Monday, July 13, 2015

We Are Not Ourselves by Matthew Thomas

We Are Not Ourselves by Matthew Thomas
Published August 2014 by Simon and Shuster
Source: purchased for my Nook

Publisher's Summary:
Born in 1941, Eileen Tumulty is raised by her Irish immigrant parents in Woodside, Queens, in an apartment where the mood swings between heartbreak and hilarity, depending on how much alcohol has been consumed. From an early age, Eileen wished that she lived somewhere else. She sets her sights on upper class Bronxville, New York, and an American Dream is born.

Driven by this longing, Eileen places her stock and love in Ed Leary, a handsome young scientist, and with him begins a family. Over the years Eileen encourages her husband to want more: a better job, better friends, a better house. It slowly becomes clear that his growing reluctance is part of a deeper, more incomprehensive psychological shift. An inescapable darkness enters their lives, and Eileen and Ed and their son Connell try desperately to hold together a semblance of the reality they have known, and to preserve, against long odds, an idea they have cherished of the future.

My Thoughts:
I feel into this book within the first few pages, so impressed was I with the character of Big Mike Tumulty, Eileen's father, the man who would so form the person she would later become.
"She wasn't too young to understand that the ones who pleased him were the rare ones who didn't drain the frothy brew of his myth in a quick quaff, but nosed around the brine of his humanity awhile, giving it skeptical sniffs."
Mike was a man who believed in living large in all ways - in his drinking, in personality, in his spending. He was a man who left an impression on everyone who came in contact with him.
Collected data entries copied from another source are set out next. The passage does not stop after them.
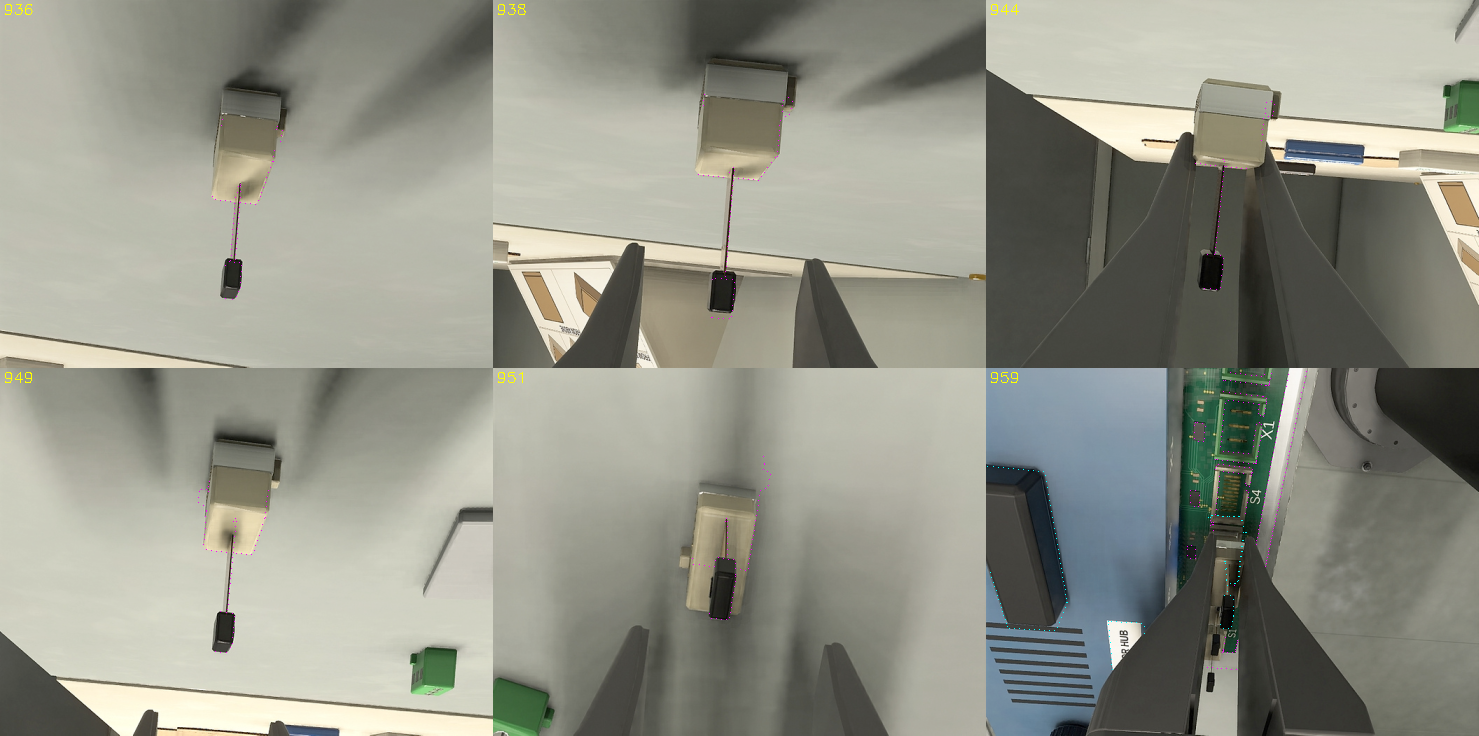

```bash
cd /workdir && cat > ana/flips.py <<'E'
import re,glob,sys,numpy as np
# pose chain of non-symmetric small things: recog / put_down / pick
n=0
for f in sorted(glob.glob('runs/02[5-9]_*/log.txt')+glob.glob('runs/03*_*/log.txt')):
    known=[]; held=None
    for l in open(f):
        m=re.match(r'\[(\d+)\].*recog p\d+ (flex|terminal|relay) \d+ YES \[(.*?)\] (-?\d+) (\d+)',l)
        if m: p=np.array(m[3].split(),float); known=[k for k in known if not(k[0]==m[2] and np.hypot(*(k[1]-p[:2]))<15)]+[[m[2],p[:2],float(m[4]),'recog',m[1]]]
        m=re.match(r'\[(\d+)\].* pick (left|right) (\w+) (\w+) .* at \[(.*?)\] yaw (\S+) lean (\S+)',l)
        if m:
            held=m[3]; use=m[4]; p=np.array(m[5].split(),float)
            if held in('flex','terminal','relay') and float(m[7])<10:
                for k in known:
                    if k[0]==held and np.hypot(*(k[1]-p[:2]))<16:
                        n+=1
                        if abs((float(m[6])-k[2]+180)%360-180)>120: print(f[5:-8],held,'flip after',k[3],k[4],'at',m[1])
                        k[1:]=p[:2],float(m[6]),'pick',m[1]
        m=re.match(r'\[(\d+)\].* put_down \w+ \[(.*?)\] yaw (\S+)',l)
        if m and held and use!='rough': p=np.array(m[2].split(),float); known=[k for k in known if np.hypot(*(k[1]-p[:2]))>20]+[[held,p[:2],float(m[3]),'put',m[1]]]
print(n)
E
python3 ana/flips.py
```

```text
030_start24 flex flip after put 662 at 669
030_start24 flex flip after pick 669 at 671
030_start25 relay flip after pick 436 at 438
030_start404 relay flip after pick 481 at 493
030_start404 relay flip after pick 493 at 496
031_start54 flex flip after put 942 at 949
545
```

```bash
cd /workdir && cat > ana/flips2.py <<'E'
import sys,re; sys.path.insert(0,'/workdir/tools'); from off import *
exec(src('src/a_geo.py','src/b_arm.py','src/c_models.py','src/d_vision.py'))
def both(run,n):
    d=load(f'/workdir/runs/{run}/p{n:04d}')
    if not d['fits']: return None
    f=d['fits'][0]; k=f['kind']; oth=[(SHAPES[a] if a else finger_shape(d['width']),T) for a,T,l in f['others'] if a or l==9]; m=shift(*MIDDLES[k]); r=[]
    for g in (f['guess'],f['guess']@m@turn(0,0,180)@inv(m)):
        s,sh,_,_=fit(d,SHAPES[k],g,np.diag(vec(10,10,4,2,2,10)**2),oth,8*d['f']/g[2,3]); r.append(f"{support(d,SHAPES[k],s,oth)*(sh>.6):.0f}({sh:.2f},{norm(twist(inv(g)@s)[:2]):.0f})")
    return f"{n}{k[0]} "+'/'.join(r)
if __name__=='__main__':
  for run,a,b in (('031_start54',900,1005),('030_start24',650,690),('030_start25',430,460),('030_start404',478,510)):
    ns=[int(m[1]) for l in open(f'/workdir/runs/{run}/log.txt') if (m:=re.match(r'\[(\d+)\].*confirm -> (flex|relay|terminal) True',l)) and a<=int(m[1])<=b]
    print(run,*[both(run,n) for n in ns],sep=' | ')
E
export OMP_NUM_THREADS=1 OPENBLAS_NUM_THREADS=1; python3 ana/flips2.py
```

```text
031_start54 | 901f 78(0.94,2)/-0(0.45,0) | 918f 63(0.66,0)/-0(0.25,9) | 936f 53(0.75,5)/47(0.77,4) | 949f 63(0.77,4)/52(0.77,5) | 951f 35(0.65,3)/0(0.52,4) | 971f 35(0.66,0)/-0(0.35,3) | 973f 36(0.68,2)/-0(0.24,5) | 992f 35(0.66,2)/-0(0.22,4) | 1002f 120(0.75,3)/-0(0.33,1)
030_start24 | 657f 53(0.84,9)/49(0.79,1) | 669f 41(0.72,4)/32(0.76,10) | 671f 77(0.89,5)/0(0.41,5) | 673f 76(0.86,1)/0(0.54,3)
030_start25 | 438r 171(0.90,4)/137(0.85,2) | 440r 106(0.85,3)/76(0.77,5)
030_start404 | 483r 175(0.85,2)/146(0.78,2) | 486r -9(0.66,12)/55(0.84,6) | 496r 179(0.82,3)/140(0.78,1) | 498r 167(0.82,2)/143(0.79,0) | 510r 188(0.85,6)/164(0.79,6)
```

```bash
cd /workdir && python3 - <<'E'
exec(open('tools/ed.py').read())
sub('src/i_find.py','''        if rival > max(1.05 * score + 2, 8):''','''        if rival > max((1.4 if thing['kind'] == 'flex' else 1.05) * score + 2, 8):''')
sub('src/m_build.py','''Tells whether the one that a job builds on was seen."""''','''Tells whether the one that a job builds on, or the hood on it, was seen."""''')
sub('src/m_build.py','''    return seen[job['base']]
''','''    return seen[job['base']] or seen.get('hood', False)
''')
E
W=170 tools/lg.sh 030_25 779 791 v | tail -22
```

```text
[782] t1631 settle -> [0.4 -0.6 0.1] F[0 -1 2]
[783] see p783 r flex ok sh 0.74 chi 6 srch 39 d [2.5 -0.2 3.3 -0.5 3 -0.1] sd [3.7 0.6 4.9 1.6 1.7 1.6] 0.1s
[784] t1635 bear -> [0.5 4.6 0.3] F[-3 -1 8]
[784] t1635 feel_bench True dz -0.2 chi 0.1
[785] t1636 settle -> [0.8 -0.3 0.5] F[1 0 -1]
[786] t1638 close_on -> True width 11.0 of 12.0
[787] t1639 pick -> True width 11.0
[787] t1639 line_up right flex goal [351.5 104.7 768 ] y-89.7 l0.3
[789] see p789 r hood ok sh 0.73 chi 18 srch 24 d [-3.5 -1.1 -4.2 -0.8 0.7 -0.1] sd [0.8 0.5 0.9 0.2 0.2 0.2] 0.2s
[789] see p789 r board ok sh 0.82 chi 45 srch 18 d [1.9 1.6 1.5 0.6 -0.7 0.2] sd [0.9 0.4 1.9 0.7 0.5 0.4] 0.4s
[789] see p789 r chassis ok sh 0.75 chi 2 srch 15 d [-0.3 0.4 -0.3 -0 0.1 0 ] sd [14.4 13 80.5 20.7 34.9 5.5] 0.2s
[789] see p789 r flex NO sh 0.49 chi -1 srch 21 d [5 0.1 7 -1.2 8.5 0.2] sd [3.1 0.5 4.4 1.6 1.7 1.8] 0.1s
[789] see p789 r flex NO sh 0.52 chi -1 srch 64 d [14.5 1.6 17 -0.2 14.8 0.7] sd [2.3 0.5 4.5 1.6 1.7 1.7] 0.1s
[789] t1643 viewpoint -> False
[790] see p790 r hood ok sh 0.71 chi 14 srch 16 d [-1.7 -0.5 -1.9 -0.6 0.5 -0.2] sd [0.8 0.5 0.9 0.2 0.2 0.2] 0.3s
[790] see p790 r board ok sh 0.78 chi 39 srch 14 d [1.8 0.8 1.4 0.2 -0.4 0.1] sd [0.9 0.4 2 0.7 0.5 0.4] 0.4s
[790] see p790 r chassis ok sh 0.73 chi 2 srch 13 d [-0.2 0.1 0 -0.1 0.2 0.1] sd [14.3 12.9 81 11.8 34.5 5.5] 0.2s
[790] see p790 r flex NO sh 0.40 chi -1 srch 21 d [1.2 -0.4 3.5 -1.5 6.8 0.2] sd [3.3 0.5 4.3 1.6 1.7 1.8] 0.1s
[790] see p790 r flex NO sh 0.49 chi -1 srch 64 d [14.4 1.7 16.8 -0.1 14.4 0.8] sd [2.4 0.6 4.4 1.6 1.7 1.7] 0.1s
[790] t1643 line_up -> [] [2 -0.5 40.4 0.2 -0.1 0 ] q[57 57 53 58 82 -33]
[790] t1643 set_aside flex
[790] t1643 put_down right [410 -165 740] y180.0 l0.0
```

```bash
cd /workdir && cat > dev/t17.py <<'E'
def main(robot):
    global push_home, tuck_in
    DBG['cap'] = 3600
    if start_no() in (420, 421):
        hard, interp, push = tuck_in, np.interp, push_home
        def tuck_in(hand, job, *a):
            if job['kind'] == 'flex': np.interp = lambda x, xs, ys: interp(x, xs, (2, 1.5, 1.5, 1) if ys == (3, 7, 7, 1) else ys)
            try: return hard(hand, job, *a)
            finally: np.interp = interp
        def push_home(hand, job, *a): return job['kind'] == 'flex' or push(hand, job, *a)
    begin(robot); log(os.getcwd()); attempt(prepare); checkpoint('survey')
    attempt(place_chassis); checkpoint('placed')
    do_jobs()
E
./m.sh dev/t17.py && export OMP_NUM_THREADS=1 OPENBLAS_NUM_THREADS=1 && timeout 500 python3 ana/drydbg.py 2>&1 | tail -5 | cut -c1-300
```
But Eileen's mother played an equal role in forming Eileen into the person she would later become - her drinking, her time away, her coldness.
"Her mother had worked hard to kill the past, but it club to life in Eileen's mind, in the thought that this apparently solid form might dissolve back into the liquid that had seeped into every corner of her childhood, bringing disorder and rot. The smell of the past, that irrepressible smoke, was spoiling the air between them, where, in the absence of others to filter it, an acrid cloud now hung." 
Eileen grew up knowing exactly what she wanted...in a husband, in a home, in her family...so much so that she was willing to spend the rest of her life working in a field she had no interest in simply because it would give her what she wanted.

When she found Ed Leary, she knew instantly that he was the one, the man who would help her rise in society and prosper. But not everything we learn stays with us, not everything that does stay with us is for the best, and not everything turns out the way we think it will no matter how hard we work for it.

In Eileen, Thomas has created a woman was often unpleasant, selfish, judgmental, and a racist. It's a daring thing to do with the character who is at the center of your story. In fact, none of the main characters is exceptionally likable. But there are parts of each of them that readers can relate to, enough to draw readers in and, as the book progresses, to make you care about what is happening to these people. As the book progressed, I found myself more and more emotionally involved, something I was not expecting to have happen. It is at once a saga and an intimate look at one family's journey and worth reading all 650 pages.

As Joshua Ferris, author of Then We Came To The End, says of We Are Not Ourselves "It's all here: how we live, how we love, how we die, how we carry on." He's so right.